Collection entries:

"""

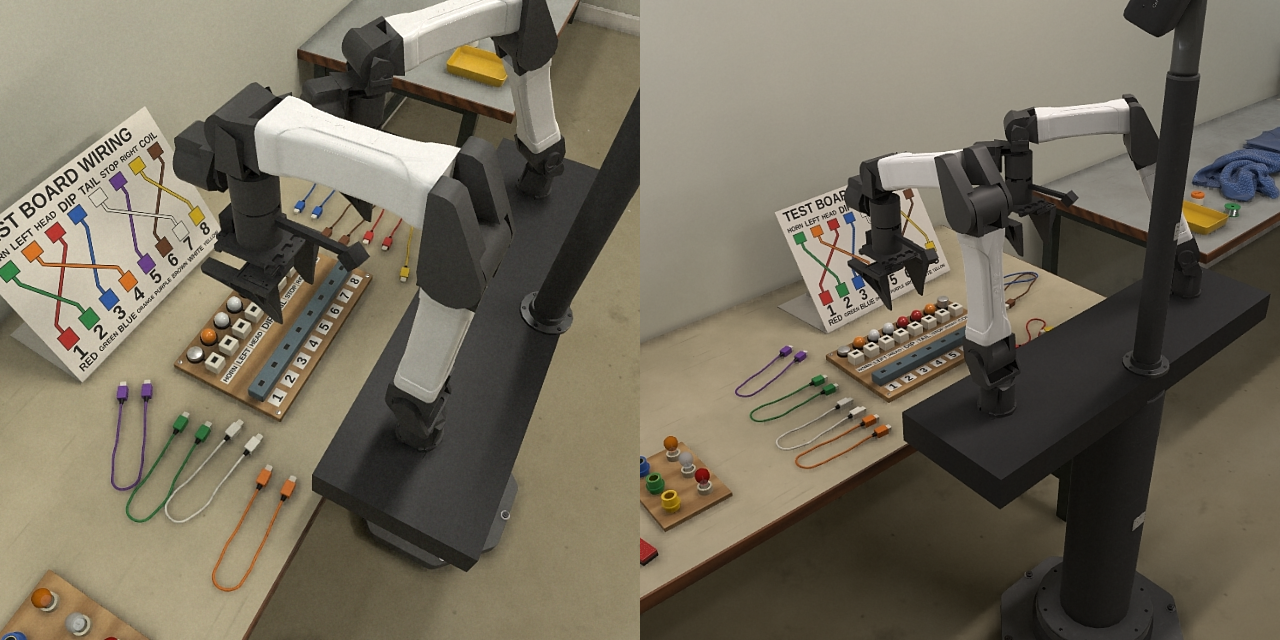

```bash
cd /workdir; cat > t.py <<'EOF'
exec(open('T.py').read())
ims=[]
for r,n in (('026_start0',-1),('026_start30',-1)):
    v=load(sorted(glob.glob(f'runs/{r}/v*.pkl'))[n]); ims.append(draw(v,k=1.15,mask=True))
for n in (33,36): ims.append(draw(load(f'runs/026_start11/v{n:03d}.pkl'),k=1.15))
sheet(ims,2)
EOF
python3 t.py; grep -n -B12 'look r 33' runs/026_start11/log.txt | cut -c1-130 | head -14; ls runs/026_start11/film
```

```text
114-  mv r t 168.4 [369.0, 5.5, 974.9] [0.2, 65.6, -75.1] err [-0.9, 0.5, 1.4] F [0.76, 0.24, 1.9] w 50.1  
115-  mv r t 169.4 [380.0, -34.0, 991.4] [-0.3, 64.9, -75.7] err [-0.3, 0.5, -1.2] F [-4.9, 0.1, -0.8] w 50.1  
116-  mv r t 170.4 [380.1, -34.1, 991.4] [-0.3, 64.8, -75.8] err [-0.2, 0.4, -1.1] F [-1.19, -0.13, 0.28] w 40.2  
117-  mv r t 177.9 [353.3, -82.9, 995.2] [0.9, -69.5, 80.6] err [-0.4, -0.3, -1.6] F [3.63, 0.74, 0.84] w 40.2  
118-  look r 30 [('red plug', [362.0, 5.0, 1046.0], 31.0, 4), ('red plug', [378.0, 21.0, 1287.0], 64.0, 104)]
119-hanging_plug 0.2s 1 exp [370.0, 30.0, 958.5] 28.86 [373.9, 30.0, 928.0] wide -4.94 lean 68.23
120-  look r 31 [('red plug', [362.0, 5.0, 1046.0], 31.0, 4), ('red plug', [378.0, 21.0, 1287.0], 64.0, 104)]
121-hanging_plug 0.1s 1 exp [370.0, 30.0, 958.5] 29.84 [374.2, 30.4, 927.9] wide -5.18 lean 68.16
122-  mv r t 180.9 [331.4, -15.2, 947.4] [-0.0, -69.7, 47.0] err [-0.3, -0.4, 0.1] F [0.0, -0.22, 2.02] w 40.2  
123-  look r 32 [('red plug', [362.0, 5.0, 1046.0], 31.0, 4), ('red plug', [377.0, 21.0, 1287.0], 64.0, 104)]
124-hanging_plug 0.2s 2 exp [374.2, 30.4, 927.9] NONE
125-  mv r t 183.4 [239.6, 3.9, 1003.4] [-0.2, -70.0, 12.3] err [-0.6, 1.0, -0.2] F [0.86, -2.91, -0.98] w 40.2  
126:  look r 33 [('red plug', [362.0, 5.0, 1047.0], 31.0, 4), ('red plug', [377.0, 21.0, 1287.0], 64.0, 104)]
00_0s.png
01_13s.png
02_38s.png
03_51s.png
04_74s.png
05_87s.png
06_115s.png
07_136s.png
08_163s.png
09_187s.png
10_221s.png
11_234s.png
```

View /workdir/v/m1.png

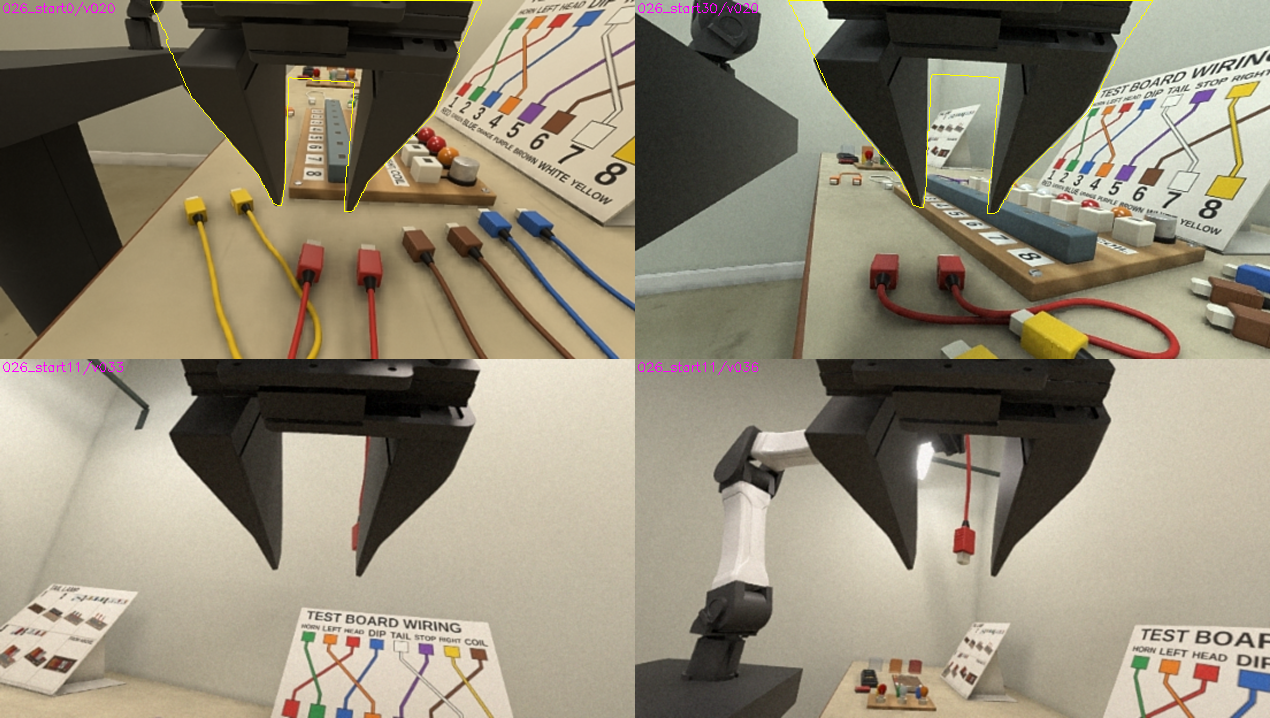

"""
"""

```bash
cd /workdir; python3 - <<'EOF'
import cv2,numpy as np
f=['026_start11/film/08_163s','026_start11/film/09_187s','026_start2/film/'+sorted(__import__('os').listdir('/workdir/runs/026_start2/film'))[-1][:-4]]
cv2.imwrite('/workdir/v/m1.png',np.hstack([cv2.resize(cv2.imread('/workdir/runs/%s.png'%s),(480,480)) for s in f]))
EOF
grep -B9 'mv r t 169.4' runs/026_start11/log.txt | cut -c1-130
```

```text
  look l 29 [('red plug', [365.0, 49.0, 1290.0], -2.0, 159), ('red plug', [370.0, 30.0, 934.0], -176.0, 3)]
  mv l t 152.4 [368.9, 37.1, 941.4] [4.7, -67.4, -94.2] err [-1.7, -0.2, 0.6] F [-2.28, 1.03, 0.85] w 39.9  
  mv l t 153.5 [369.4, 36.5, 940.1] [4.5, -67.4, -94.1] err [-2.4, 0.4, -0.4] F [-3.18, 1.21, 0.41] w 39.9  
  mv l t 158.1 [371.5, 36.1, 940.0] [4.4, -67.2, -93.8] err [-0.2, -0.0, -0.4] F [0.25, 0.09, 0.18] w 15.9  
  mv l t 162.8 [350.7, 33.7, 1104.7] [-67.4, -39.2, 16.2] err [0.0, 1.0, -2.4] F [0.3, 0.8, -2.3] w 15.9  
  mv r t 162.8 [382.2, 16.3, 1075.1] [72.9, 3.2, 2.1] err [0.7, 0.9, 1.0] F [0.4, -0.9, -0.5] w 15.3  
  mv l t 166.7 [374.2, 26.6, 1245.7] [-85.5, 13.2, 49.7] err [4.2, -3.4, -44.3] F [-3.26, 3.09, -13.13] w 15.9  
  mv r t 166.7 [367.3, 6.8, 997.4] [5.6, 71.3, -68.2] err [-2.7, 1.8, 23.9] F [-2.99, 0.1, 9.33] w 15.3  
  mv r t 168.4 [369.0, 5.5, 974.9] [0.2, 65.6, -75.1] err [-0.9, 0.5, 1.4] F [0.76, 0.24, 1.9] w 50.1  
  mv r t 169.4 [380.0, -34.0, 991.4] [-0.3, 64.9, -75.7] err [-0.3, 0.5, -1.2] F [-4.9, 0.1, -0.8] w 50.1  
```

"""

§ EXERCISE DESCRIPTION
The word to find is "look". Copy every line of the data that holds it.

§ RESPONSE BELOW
python3 t.py; grep -n -B12 'look r 33' runs/026_start11/log.txt | cut -c1-130 | head -14; ls runs/026_start11/film
118-  look r 30 [('red plug', [362.0, 5.0, 1046.0], 31.0, 4), ('red plug', [378.0, 21.0, 1287.0], 64.0, 104)]
120-  look r 31 [('red plug', [362.0, 5.0, 1046.0], 31.0, 4), ('red plug', [378.0, 21.0, 1287.0], 64.0, 104)]
123-  look r 32 [('red plug', [362.0, 5.0, 1046.0], 31.0, 4), ('red plug', [377.0, 21.0, 1287.0], 64.0, 104)]
126:  look r 33 [('red plug', [362.0, 5.0, 1047.0], 31.0, 4), ('red plug', [377.0, 21.0, 1287.0], 64.0, 104)]
  look l 29 [('red plug', [365.0, 49.0, 1290.0], -2.0, 159), ('red plug', [370.0, 30.0, 934.0], -176.0, 3)]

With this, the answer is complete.